After six months of not teaching, I can say it’s unlikely I’ll ever go back to teaching again. I’m getting an incredible amount of work done on furniture, writing, editing and research. And I’m sleeping better.
But as much as I enjoy The Hermitage, I know it’s good to have some human contact from time to time.
So this is a reminder that we will have our doors open at 837 Willard St., Covington, KY 41011 from 10 a.m. to 5 p.m. on May 14. We’ll have all our books there, plus free stickers, T-shirts that are exclusive to our storefront, letterpress posters and we will spray paint the dividers on your butt, if so requested.

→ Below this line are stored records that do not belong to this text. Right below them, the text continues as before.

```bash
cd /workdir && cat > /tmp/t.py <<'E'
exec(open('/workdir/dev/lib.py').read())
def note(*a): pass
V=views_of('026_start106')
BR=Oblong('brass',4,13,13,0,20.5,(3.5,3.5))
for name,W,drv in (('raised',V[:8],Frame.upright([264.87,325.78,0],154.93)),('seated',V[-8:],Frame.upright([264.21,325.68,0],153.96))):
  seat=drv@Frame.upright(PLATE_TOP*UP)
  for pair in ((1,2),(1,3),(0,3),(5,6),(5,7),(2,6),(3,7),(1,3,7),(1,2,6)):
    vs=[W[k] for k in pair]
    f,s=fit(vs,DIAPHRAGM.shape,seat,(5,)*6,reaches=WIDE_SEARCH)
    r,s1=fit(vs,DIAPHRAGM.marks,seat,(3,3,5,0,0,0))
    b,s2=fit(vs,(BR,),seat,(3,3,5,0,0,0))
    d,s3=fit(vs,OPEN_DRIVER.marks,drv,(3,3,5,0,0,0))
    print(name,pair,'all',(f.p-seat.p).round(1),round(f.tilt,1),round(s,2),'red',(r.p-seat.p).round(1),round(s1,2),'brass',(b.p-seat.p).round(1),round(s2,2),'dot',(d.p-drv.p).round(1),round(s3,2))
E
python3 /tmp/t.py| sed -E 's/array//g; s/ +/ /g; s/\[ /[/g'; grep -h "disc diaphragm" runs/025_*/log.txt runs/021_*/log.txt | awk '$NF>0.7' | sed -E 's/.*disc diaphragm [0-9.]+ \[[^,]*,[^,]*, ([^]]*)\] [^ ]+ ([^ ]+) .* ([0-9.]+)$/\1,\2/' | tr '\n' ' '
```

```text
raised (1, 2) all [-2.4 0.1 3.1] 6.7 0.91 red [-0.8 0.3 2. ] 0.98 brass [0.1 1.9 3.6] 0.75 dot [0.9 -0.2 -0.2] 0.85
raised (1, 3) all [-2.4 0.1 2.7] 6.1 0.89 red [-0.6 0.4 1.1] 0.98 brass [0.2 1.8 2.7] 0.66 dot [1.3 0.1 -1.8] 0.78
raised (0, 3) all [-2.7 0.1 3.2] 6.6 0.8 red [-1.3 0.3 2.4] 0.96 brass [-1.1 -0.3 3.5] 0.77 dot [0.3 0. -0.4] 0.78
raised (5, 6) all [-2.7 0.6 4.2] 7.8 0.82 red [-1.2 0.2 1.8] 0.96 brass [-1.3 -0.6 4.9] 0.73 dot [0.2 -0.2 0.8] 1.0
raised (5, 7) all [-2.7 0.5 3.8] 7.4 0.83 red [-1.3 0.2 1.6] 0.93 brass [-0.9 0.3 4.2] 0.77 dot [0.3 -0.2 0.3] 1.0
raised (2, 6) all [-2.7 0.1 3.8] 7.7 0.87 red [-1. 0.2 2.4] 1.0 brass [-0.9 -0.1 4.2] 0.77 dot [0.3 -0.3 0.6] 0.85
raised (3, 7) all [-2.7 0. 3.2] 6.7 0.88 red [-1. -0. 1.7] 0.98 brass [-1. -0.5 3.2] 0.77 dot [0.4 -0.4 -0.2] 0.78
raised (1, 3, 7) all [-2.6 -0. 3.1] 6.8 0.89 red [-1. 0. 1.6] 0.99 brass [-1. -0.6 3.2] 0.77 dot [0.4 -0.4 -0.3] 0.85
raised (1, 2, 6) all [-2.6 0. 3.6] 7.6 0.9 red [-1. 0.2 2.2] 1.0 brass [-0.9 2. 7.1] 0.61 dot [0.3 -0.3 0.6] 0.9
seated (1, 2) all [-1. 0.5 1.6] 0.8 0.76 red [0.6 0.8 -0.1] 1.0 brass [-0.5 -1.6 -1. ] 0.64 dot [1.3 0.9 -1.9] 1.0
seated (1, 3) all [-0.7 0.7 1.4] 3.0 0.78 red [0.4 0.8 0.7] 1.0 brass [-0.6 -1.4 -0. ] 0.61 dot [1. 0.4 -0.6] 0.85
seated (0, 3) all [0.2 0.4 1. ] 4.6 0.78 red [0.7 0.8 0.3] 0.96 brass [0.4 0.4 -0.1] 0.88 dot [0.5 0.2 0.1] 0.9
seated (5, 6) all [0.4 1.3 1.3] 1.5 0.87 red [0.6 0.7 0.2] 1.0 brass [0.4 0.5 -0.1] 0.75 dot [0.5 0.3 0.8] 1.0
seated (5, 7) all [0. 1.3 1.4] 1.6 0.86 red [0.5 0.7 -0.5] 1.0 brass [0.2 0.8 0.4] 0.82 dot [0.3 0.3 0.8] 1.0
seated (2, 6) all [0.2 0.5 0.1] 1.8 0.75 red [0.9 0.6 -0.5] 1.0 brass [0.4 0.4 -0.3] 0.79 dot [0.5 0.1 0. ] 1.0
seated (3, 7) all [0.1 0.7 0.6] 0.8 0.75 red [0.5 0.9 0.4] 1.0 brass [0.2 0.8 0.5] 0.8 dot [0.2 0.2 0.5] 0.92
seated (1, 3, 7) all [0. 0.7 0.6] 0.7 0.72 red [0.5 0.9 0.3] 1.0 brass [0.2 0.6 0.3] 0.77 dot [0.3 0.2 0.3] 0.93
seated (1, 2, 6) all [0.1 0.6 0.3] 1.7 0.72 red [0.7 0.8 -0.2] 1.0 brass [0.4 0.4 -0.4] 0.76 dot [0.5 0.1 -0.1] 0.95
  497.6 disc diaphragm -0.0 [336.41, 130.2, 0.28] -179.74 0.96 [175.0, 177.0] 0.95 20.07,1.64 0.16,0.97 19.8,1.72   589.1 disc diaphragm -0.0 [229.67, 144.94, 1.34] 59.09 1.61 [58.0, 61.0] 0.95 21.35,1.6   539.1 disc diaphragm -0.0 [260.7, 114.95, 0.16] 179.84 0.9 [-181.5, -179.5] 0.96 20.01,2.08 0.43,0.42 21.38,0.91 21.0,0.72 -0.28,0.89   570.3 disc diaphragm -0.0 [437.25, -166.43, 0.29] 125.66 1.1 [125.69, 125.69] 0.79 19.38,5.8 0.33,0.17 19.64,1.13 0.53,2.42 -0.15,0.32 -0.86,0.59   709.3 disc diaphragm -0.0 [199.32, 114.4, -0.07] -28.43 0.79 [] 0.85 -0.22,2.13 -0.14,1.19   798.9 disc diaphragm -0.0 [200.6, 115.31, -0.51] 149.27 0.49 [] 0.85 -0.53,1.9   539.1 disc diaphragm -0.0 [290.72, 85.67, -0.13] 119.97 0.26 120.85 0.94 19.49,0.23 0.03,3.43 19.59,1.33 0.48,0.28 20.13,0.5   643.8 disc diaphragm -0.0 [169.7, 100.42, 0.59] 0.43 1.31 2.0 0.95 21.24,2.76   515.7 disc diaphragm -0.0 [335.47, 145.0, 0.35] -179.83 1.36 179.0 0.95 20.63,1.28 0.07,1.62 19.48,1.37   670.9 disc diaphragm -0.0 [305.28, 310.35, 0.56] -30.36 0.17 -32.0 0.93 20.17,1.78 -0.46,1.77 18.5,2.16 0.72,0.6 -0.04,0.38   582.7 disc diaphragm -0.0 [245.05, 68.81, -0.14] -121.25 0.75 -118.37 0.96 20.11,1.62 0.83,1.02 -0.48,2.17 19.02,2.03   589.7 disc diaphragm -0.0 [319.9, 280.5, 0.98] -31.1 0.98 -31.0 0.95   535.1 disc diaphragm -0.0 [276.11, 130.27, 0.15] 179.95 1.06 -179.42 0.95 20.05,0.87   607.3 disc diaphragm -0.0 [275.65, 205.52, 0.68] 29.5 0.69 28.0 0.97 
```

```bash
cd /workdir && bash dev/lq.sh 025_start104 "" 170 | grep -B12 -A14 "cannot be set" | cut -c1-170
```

My daughter Katy will be there selling some soft wax, and John (the other half of Lost Art Press) will be there, as will as Raney Nelson of Daed Toolworks.
I’ll also be opening the storefront on Sunday, May 22, from 10 a.m. to 4 p.m. so that members of the Early American industries Association can stop by on the way home from the organization’s national meeting at the Shaker Village of Pleasant Hill.
Here are the days we will be open for the rest of 2016:
May 14
June 11
July 9
August 13
September 10
October 8
November 12
December 10
We might open one day during Woodworking in America (Sept. 16-18), but it will be tricky to manage because I am teaching the entire weekend and John will be working the Lost Art Press booth during the Marketplace. So stay tuned.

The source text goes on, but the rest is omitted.